Ihre Fragen an mich

Wie stehen Sie zum Aiblinger Modell?

Wie stehen Sie zum Aiblinger Modell? Halten Sie es für richtig, dieses Modell lediglich auf Wohnungen zu beschränken? Finden Sie die Ausschlusskriterien sinnvoll gesetzt? Was würden Sie ggf. anpassen wollen?

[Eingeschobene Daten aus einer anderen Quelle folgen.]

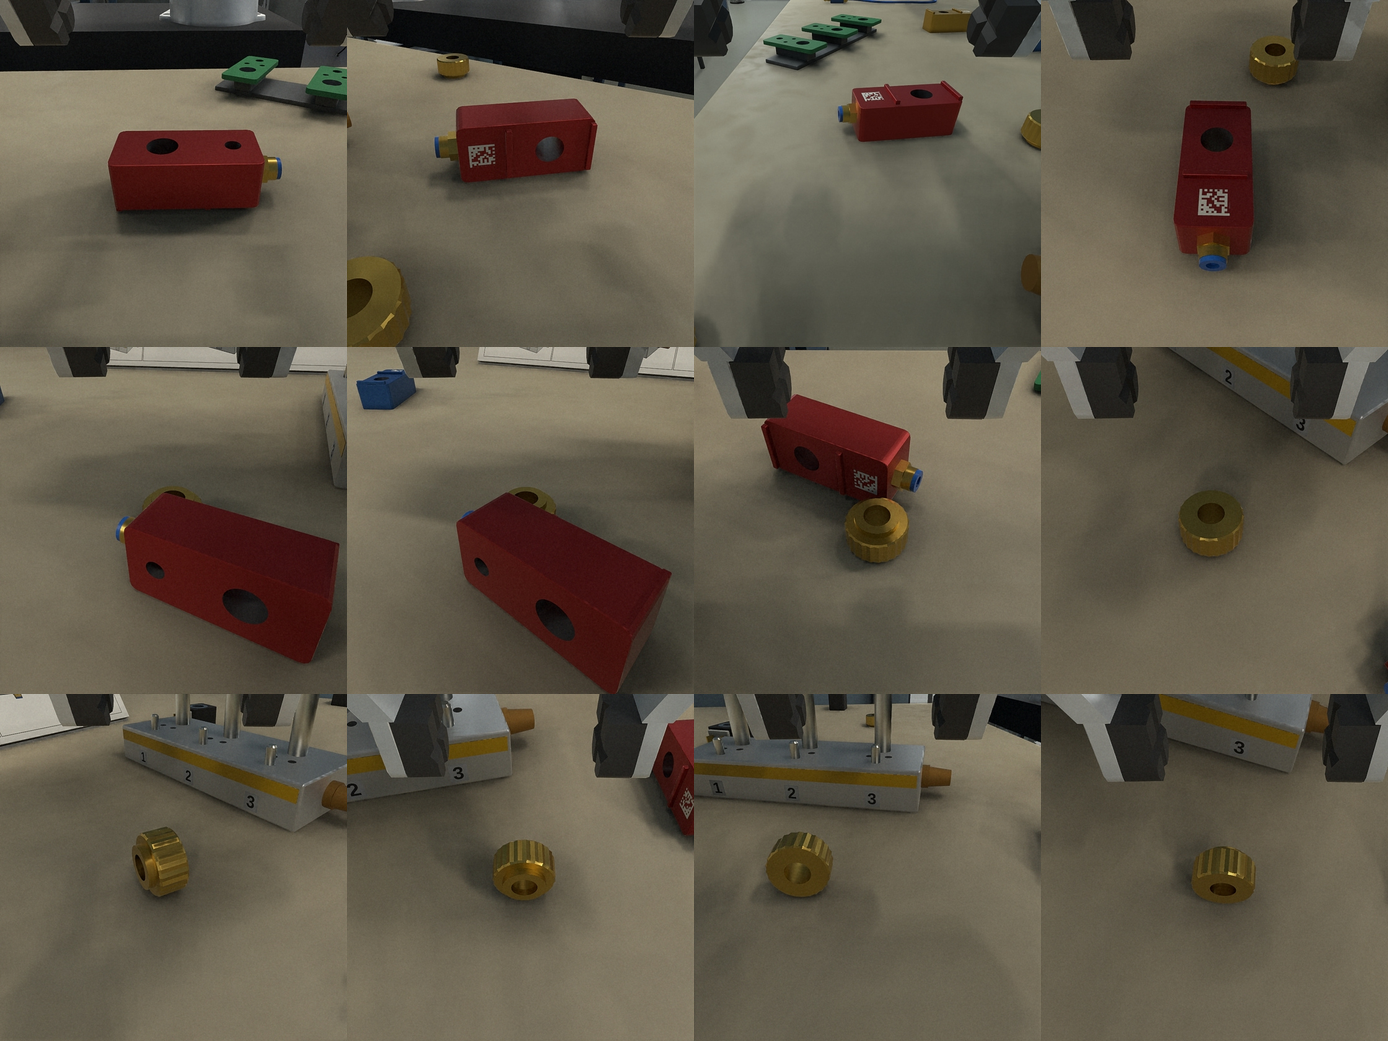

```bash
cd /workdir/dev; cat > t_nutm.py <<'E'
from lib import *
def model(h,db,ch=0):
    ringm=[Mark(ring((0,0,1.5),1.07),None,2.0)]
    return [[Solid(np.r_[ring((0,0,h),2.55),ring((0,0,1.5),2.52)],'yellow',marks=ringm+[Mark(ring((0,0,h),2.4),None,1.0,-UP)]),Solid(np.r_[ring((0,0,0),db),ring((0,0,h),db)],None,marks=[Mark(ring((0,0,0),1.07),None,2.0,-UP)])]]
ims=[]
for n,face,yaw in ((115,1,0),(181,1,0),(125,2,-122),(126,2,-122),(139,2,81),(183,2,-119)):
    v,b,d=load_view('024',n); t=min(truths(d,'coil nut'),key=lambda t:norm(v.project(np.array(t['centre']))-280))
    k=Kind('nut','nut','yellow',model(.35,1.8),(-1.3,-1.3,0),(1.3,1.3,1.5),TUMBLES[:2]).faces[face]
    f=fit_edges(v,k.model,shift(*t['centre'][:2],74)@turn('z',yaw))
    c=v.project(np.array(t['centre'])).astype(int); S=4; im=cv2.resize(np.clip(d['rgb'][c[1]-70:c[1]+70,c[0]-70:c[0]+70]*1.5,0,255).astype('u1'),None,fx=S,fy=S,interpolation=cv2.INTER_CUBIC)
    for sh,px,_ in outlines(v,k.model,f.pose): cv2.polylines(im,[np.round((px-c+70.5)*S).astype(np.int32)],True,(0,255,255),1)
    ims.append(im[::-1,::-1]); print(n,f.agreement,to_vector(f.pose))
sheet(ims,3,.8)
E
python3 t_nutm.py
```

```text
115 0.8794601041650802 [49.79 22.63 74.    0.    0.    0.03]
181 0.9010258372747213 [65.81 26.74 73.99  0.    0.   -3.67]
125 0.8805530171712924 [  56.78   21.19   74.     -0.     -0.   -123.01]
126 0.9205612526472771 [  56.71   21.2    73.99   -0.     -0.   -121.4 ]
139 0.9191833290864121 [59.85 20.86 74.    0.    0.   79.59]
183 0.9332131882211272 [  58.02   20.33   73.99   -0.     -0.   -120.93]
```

Das Aiblinger Modell fördert ausschließlich die Bildung von Wohneigentum. Das ist ‚schön’, deckt aber für mich nicht ausreichend Lösungsansätze für dringend notwendigen bezahlbaren Wohnraum ab. Außerdem kann das Aiblinger Modell immer nur dann zum Tragen kommen, wenn Baugrund durch das Handeln der Stadt (Nutzungsänderung von Flächen, Änderungen von gültigen Bebauungsplänen…) eine Wertsteigerung erfährt. Diese Wertsteigerung fordern wir als Stadt dann sozusagen teilweise zurück und geben sie über das Aiblinger Modell an die BürgerInnen weiter. Das Aiblinger Modell ist auf Eigentumswohnungen ausgelegt, auch wenn ich nicht denke, dass es per se Einfamilienhäuser ausschließt. Grundsätzlich wird vielmehr ein Prozentsatz des neu geschaffenen Wohnraums dem Aiblinger Modell ‘zugeordnet’. Da aber möglichst viele Menschen Nutznießer des Aiblinger Modells sein sollen, ist es nachvollziehbar, dass man beispielsweise lieber vier Wohnungen fördert statt zwei Doppelhäuser. Die Ausschlusskriterien haben wir lange erarbeitet und den rechtlichen Rahmen so weit ausgeschöpft, wie es möglich war. Hier gibt es gesetzliche Vorgaben, die wir nicht aushebeln können. Das gemeinsame Ziel aller Fraktionen war, den Vorteil den AiblingerInnen zu Gute kommen zu lassen. Das ist soweit in Ordnung, finde ich. Grundsätzlich aber bin ich der Meinung, dass wir viel mehr die Menschen fördern müssen, für die Wohneigentum außerhalb jeder Reichweite liegt. Dafür ist das Aiblinger Modell nicht geeignet.